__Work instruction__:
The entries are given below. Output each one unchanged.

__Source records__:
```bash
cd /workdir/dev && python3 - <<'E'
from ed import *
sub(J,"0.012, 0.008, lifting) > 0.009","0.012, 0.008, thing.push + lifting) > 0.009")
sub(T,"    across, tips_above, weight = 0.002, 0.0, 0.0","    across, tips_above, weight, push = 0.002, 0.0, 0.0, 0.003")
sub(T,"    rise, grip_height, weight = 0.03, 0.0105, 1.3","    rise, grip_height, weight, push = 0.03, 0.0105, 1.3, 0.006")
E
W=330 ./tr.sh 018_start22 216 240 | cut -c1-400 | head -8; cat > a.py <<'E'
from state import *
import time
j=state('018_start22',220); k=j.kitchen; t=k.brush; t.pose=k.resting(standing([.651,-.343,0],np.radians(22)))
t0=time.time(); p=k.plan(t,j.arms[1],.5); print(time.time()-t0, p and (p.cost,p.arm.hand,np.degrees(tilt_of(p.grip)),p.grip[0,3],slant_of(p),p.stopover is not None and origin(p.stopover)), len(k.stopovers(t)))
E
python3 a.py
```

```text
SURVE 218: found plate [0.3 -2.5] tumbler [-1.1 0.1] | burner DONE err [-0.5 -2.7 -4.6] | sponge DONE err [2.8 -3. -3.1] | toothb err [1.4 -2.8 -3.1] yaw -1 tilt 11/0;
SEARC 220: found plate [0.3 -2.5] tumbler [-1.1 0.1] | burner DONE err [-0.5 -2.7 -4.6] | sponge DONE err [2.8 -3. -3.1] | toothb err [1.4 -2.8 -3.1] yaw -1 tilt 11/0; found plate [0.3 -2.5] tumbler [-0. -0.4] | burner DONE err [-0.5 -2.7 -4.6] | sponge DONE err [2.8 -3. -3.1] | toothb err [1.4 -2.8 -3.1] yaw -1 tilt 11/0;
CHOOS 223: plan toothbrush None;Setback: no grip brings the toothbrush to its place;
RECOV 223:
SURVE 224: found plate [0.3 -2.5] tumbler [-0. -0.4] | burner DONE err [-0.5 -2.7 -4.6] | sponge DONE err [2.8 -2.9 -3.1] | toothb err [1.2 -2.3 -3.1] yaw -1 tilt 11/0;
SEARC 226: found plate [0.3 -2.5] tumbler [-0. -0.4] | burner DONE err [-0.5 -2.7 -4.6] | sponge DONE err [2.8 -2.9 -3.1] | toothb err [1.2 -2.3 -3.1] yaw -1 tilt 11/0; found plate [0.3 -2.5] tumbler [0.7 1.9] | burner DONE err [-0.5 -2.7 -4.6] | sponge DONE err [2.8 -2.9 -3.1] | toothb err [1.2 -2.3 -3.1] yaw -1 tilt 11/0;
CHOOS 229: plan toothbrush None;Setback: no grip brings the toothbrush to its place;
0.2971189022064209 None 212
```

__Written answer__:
```bash
cd /workdir/dev && python3 - <<'E'
from ed import *
sub(J,"0.012, 0.008, lifting) > 0.009","0.012, 0.008, thing.push + lifting) > 0.009")
sub(T,"    across, tips_above, weight = 0.002, 0.0, 0.0","    across, tips_above, weight, push = 0.002, 0.0, 0.0, 0.003")
sub(T,"    rise, grip_height, weight = 0.03, 0.0105, 1.3","    rise, grip_height, weight, push = 0.03, 0.0105, 1.3, 0.006")
E
W=330 ./tr.sh 018_start22 216 240 | cut -c1-400 | head -8; cat > a.py <<'E'
from state import *
import time
j=state('018_start22',220); k=j.kitchen; t=k.brush; t.pose=k.resting(standing([.651,-.343,0],np.radians(22)))
t0=time.time(); p=k.plan(t,j.arms[1],.5); print(time.time()-t0, p and (p.cost,p.arm.hand,np.degrees(tilt_of(p.grip)),p.grip[0,3],slant_of(p),p.stopover is not None and origin(p.stopover)), len(k.stopovers(t)))
E
python3 a.py
```

```text
SURVE 218: found plate [0.3 -2.5] tumbler [-1.1 0.1] | burner DONE err [-0.5 -2.7 -4.6] | sponge DONE err [2.8 -3. -3.1] | toothb err [1.4 -2.8 -3.1] yaw -1 tilt 11/0;
SEARC 220: found plate [0.3 -2.5] tumbler [-1.1 0.1] | burner DONE err [-0.5 -2.7 -4.6] | sponge DONE err [2.8 -3. -3.1] | toothb err [1.4 -2.8 -3.1] yaw -1 tilt 11/0; found plate [0.3 -2.5] tumbler [-0. -0.4] | burner DONE err [-0.5 -2.7 -4.6] | sponge DONE err [2.8 -3. -3.1] | toothb err [1.4 -2.8 -3.1] yaw -1 tilt 11/0;
CHOOS 223: plan toothbrush None;Setback: no grip brings the toothbrush to its place;
RECOV 223:
SURVE 224: found plate [0.3 -2.5] tumbler [-0. -0.4] | burner DONE err [-0.5 -2.7 -4.6] | sponge DONE err [2.8 -2.9 -3.1] | toothb err [1.2 -2.3 -3.1] yaw -1 tilt 11/0;
SEARC 226: found plate [0.3 -2.5] tumbler [-0. -0.4] | burner DONE err [-0.5 -2.7 -4.6] | sponge DONE err [2.8 -2.9 -3.1] | toothb err [1.2 -2.3 -3.1] yaw -1 tilt 11/0; found plate [0.3 -2.5] tumbler [0.7 1.9] | burner DONE err [-0.5 -2.7 -4.6] | sponge DONE err [2.8 -2.9 -3.1] | toothb err [1.2 -2.3 -3.1] yaw -1 tilt 11/0;
CHOOS 229: plan toothbrush None;Setback: no grip brings the toothbrush to its place;
0.2971189022064209 None 212
```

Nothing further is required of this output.